Они ещё долго стояли, обсуждая случившееся. Подходили другие жители Отработки, горестно качали головами. Здесь было не принято жалеть окончивших свой век, но Лидия Михайловна казалась вечной, и её скромная библиотека была гордостью района. Какой-нибудь эфемер, свалившийся в Отработку, чтобы через месяц исчезнуть, успевал если не прочесть, то полистать книгу, и знал, что тут тоже всё как у людей. Так что жалели не библиотекаршу, жалели себя самих.

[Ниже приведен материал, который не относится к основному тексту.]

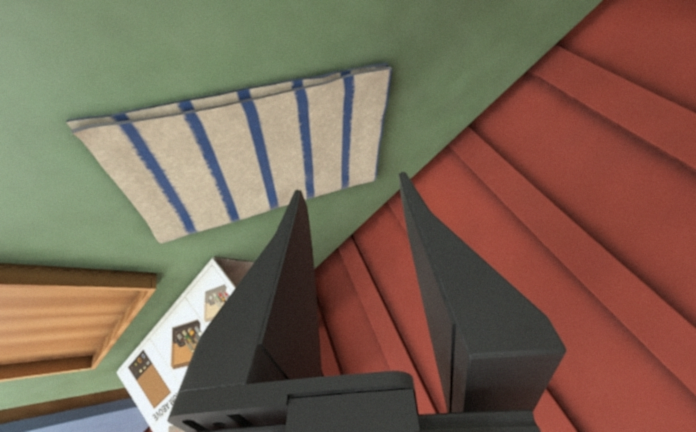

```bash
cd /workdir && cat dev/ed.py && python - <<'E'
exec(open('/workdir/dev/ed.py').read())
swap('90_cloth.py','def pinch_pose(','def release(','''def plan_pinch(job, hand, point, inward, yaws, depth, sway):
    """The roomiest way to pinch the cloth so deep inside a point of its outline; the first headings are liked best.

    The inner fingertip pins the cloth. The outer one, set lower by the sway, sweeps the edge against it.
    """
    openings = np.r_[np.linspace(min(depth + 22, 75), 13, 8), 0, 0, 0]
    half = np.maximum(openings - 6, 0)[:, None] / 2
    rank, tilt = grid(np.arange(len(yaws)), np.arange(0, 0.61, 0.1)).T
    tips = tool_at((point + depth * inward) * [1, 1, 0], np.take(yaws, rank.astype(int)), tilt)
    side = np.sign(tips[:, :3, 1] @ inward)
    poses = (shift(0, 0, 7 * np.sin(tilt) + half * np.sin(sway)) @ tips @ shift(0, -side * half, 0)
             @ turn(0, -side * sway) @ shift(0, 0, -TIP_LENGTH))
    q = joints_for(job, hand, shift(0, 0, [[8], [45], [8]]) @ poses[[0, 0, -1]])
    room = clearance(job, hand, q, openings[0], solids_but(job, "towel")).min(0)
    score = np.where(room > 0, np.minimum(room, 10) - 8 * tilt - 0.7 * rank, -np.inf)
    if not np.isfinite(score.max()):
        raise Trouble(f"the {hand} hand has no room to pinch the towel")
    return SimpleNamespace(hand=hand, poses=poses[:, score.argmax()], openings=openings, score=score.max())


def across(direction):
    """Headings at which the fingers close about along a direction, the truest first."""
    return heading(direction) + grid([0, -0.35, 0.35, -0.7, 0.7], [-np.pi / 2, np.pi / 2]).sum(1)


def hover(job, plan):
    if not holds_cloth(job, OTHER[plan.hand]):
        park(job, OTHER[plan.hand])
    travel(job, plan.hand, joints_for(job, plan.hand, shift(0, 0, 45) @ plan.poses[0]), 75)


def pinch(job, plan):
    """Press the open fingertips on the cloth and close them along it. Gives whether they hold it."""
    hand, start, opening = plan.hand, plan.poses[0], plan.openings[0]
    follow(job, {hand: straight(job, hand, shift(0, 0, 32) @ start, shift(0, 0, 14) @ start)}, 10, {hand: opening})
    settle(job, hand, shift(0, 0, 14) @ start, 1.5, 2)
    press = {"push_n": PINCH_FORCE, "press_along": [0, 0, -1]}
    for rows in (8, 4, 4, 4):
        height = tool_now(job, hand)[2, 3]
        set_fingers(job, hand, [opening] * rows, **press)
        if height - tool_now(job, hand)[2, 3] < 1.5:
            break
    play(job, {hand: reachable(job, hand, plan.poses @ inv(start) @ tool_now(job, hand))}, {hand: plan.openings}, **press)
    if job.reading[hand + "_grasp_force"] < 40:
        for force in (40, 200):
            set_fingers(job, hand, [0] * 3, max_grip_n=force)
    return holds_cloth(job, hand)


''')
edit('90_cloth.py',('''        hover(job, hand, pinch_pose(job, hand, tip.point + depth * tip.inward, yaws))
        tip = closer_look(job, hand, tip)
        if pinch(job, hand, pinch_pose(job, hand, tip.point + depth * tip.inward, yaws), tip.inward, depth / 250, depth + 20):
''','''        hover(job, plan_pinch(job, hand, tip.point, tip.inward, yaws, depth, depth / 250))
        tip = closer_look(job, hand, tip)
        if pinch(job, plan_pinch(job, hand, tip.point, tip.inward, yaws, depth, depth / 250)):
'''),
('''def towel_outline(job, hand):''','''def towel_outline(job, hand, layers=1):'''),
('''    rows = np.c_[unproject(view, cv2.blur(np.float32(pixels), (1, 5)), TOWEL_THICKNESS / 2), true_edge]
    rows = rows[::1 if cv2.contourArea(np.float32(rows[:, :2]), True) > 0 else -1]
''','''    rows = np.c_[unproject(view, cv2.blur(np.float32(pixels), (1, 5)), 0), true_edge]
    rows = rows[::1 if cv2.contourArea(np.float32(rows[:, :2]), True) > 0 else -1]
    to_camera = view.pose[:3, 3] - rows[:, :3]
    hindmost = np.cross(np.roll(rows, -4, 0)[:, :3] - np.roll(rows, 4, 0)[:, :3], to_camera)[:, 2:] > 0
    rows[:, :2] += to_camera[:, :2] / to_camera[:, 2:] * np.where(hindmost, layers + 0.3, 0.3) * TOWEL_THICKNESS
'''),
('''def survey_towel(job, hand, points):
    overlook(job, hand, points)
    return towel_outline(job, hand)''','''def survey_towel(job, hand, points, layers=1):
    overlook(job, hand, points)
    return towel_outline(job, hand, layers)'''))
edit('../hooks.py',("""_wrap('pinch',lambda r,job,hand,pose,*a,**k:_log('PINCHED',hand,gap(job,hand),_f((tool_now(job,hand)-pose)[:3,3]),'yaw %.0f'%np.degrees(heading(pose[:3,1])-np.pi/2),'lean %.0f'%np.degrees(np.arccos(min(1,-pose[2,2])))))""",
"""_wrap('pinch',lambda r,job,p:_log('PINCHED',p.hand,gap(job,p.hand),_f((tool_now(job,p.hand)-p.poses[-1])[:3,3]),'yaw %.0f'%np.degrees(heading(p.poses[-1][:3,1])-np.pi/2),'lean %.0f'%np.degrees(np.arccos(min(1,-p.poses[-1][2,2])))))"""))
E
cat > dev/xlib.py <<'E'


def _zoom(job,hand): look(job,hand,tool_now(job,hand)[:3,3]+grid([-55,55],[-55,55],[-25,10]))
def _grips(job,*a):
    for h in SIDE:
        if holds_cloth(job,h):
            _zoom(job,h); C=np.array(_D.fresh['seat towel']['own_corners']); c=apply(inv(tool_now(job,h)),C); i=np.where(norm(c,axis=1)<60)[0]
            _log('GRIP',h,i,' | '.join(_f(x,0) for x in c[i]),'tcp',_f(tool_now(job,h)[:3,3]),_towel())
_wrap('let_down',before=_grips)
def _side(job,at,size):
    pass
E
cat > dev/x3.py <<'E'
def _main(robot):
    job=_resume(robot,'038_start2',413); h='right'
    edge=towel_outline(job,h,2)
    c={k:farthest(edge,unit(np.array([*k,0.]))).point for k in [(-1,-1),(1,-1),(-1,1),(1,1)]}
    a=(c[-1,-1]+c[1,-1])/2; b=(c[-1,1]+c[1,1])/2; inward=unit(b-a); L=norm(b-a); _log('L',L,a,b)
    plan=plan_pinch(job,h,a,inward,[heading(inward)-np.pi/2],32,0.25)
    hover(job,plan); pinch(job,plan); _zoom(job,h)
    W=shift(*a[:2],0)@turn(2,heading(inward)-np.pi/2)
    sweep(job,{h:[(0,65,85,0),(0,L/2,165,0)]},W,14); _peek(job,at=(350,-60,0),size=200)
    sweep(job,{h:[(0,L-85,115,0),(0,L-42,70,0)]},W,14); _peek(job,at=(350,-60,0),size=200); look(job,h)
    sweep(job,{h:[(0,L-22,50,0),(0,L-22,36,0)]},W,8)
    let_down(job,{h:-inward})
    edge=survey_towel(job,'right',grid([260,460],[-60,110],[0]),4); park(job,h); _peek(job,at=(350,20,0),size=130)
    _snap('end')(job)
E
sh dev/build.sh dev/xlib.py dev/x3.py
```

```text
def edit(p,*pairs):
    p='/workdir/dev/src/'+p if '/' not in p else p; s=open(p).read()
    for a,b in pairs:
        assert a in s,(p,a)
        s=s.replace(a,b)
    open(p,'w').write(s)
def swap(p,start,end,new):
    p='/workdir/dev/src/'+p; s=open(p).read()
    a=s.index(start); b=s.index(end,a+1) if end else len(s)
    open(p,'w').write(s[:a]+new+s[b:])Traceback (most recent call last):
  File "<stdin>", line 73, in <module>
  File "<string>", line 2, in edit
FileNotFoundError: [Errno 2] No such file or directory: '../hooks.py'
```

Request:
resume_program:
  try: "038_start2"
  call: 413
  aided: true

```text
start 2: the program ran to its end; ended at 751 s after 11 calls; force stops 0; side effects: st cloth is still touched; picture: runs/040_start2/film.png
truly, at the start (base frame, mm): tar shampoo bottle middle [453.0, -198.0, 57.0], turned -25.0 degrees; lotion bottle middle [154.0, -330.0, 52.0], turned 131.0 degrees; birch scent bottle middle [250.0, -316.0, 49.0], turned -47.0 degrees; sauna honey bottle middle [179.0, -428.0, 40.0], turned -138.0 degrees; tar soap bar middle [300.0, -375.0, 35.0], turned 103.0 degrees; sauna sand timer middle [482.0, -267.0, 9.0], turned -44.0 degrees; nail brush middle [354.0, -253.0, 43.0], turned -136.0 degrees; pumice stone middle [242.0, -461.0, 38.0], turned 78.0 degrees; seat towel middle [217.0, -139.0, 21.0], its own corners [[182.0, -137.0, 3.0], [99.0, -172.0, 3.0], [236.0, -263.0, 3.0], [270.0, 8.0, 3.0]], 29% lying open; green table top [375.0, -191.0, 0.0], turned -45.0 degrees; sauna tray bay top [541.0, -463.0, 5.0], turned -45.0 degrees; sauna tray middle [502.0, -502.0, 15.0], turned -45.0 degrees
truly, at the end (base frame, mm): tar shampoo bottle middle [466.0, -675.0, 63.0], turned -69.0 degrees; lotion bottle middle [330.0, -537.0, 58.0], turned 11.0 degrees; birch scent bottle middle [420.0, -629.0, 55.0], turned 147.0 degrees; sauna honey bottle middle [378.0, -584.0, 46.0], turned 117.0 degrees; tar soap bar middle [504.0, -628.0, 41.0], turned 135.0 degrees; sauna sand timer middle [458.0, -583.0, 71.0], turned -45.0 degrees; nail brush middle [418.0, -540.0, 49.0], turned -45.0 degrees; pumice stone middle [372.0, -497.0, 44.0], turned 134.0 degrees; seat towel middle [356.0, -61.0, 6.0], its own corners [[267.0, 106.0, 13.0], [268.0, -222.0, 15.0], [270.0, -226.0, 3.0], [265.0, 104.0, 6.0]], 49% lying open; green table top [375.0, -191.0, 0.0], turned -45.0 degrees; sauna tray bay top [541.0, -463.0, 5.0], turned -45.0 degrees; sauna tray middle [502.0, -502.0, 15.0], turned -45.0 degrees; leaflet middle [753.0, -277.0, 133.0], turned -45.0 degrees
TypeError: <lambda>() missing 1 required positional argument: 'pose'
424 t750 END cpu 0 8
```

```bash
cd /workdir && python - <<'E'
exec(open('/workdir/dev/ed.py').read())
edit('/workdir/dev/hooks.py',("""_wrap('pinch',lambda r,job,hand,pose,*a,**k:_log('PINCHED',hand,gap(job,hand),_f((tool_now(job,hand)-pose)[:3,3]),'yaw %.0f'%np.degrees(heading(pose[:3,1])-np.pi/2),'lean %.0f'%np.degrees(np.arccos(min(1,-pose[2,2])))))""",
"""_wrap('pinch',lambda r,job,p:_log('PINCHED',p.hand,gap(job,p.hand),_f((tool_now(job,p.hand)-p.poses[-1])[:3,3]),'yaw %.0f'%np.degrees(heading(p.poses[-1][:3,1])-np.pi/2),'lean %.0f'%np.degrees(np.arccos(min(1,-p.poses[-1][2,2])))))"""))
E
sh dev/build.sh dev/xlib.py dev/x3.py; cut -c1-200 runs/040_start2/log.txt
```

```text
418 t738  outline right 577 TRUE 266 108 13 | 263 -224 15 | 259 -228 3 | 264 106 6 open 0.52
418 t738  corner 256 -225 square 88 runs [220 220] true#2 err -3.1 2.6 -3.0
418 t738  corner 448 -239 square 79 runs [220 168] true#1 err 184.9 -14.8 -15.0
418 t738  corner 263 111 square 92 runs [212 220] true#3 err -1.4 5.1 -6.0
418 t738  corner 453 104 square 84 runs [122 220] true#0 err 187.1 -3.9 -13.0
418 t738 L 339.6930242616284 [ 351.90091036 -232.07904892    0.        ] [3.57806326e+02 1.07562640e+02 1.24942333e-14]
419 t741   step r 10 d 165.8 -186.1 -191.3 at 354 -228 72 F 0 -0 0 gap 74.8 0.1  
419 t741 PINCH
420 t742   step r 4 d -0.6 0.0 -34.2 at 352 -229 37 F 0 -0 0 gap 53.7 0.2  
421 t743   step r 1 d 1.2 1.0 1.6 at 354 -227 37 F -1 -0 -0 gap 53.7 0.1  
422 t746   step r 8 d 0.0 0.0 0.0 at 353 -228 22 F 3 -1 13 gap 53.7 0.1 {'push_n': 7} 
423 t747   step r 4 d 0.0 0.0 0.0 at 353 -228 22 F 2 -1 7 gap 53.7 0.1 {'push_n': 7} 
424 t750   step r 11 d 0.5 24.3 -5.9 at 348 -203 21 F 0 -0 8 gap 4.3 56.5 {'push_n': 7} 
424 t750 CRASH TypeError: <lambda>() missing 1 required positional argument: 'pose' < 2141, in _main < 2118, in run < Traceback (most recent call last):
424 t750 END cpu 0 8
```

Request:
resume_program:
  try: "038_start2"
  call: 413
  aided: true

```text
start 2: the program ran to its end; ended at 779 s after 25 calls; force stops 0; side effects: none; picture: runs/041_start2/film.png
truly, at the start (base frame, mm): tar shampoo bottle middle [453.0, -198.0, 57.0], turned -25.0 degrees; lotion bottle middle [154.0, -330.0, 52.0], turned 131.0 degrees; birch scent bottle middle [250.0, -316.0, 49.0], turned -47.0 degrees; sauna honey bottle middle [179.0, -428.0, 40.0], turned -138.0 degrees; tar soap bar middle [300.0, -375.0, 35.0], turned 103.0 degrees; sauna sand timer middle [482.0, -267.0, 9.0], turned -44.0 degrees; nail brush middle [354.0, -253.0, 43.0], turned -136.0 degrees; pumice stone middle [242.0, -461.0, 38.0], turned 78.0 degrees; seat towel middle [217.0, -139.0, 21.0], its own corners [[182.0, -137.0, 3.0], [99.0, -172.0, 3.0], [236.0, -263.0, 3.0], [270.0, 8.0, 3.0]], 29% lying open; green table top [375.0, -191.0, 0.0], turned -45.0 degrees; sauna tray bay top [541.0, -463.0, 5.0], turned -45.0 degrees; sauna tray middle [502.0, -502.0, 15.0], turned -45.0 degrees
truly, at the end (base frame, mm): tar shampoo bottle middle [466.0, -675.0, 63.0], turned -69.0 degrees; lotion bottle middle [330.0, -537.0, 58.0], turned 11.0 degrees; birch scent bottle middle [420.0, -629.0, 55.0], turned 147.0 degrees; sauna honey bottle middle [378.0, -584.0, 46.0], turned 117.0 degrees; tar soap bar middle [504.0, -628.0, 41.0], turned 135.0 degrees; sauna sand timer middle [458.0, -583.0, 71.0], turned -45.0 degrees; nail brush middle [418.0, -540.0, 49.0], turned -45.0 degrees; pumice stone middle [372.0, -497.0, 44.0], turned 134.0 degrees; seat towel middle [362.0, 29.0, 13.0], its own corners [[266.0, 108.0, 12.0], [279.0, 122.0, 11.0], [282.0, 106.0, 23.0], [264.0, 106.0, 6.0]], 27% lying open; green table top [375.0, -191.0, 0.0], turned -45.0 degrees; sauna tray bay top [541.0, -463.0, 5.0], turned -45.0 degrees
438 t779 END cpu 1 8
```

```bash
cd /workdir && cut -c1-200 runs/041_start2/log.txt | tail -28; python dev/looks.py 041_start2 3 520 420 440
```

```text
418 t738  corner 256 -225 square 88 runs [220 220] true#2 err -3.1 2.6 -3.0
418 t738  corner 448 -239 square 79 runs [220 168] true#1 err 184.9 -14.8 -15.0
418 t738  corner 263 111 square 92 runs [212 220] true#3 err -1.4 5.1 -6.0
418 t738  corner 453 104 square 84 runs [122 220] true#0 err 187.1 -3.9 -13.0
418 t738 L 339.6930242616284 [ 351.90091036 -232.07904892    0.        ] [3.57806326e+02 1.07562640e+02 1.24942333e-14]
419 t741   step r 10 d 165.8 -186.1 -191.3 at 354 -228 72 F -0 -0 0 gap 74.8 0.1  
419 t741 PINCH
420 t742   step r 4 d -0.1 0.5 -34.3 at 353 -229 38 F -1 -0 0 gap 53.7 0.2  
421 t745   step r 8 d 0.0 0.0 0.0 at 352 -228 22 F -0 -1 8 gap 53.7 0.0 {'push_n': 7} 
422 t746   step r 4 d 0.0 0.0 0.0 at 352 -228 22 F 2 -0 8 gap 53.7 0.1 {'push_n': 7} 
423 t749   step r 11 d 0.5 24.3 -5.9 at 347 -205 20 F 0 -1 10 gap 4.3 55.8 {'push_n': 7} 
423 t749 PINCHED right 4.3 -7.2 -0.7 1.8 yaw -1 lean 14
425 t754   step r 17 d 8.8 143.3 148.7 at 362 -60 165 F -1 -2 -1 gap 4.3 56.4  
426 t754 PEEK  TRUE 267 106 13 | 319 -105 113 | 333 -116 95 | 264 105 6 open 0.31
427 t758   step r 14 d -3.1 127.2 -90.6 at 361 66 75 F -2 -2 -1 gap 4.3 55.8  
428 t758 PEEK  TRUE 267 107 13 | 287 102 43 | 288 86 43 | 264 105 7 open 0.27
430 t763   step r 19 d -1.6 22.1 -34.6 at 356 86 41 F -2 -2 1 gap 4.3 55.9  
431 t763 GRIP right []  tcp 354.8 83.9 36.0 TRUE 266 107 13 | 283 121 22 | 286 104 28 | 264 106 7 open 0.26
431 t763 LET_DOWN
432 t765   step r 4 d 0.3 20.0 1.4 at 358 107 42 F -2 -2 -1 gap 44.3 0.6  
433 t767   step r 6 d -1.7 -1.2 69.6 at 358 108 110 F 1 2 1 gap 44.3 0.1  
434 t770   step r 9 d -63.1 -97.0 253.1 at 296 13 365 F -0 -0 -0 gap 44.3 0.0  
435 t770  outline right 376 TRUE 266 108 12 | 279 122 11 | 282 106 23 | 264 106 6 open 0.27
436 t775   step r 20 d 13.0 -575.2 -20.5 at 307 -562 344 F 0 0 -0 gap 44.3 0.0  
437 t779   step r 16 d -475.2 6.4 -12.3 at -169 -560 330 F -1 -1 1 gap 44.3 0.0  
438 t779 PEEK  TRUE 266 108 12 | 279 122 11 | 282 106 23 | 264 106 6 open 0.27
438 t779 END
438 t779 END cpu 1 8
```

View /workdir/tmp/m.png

– Вы-то как? – спросила Елена Ивановна, когда они отошли от медленно оплывающей погребальной кучи.

– Со мной всё в порядке, – привычно ответил Илья Ильич. – Там все будем, но пока – держусь.

– Если что, я могу помочь, – предложила Елена Ивановна. – Меня недавно Лёшенька Иванов вспоминал. Слабенький был ученик и хулиганистый, а вот, поди ж ты, не забыл. Я его тоже хорошо помню. Бывало спрашиваю: «Куда ж ты с такими знаниями?», – а он отвечает: «Только в тюрьму!» Это в восемь-то лет. Он тоже часто это вспоминал, особенно когда его судили за хулиганство. Два года дали. Я иногда думаю, ведь учила – душу вкладывала, а дети выросли разные. Большинство – нормальные люди, а некоторые и в тюрьму попадали, и спивались, и наркоманом кое-кто стал. И что я не так делала – понять не могу. Они ведь маленькие – все хорошие, даже самые запущенные…

– Вы всё делали как надо, – успокоил Илья Ильич. – Видите, сколько лет прошло, а вспоминают вас. А я, вот, недавно лямишку получил обидную. Какой-то автолюбитель на старинной тойоте в выбоину колесом попал и помянул недобрым словом, кто, мол, эту дорогу строил. А я её и строил, в семьдесят седьмом, начальником колонны был. Новые-то машины этих колдобин не замечают, так дорогу никто и не ремонтирует. Лямишку я получил, а обиды на целый мнемон. Ведь дорога сто двадцать лет простояла, и ни разу полной замены покрытия не делали. Подмажут гудроном – и всё, дальше катай! А подложка-то расплывается! Амортизационных подушек там нет, какие подушки в семьдесят седьмом году? Давно пора эту шоссейку менять, а она служит. Вот только люди меня недобрым словом поминают, как будто это я виноват, что из могилы не вылез и покрытие не сменил.

– В России две беды, – согласилась Елена Ивановна, – но дураки – хуже.

– Когда эту дорогу строили, смешной случай приключился, – начал рассказывать Илья Ильич. – Дело на Вологотчине было на границе с Костромской областью, места глухие, деревеньки маленькие. И тут какой-то местный мужик говорит, что он в соседней деревне на асфальтовом заводе работает. Я обалдел. Спрашивается, из чего они там асфальт варят? Битум нужен, нефтяной пек – это всё отходы крупного производства, в деревне таких вещей не найдёшь. Мы для себя гудрон за четыреста километров возили, а тут асфальтовый завод под боком. Я, конечно, всё бросил, помчался выяснять. И знаете, что там оказалось? Ни за что не догадаетесь – углежогные печи!

– Простите, что?..

– Печи для сухой перегонки дерева, – пояснил Илья Ильич. – Это же старинный промысел – углежоги.

– А, так это я знаю! У Некрасова: «Гнали безданно из пеньев смолу»…

– Вот-вот. У них там четыре сорококубовых печи стояло, лесхоз сосну государству сдавал, а берёзовый подлесок шёл или на дрова, или на перегонку. Активированный уголь делали. Его в медицине применяют и для водоочистки. А кроме того, используют в противогазах. А раз противогазы, значит завод военный и нужно его засекретить, хотя на нём народу всего ничего работает, человек десять. Вот и придумали, что это не угольный заводик, а асфальтовый. При перегонке берёзы кроме угля дёготь образуется. Прежде прямо дёгтем и торговали, тележные оси смазывать, сапоги, а в наше время, кому он нужен?

– Мыло дегтярное было, – возразила учительница, – против педикулёза. И ещё – дегтярная мазь, от чесотки. В пионерских лагерях мы часто ею пользовались, а то дети встречаются такие запущенные…

– Это слёзы, сколько его нужно – на мыло да на мазь? А у них сотни килограммов. Вот и придумали из дёгтя гудрон делать. Его едва хватало подмазывать окрестные дороги, но название громкое – асфальтовый завод!

– Не всё ли равно, как его называть? Главное, что дороги чинили. И ваша дорога потому, может быть и сохранилась, что её тем дёгтем мазали. Так что не смешная ваша история, а поучительная.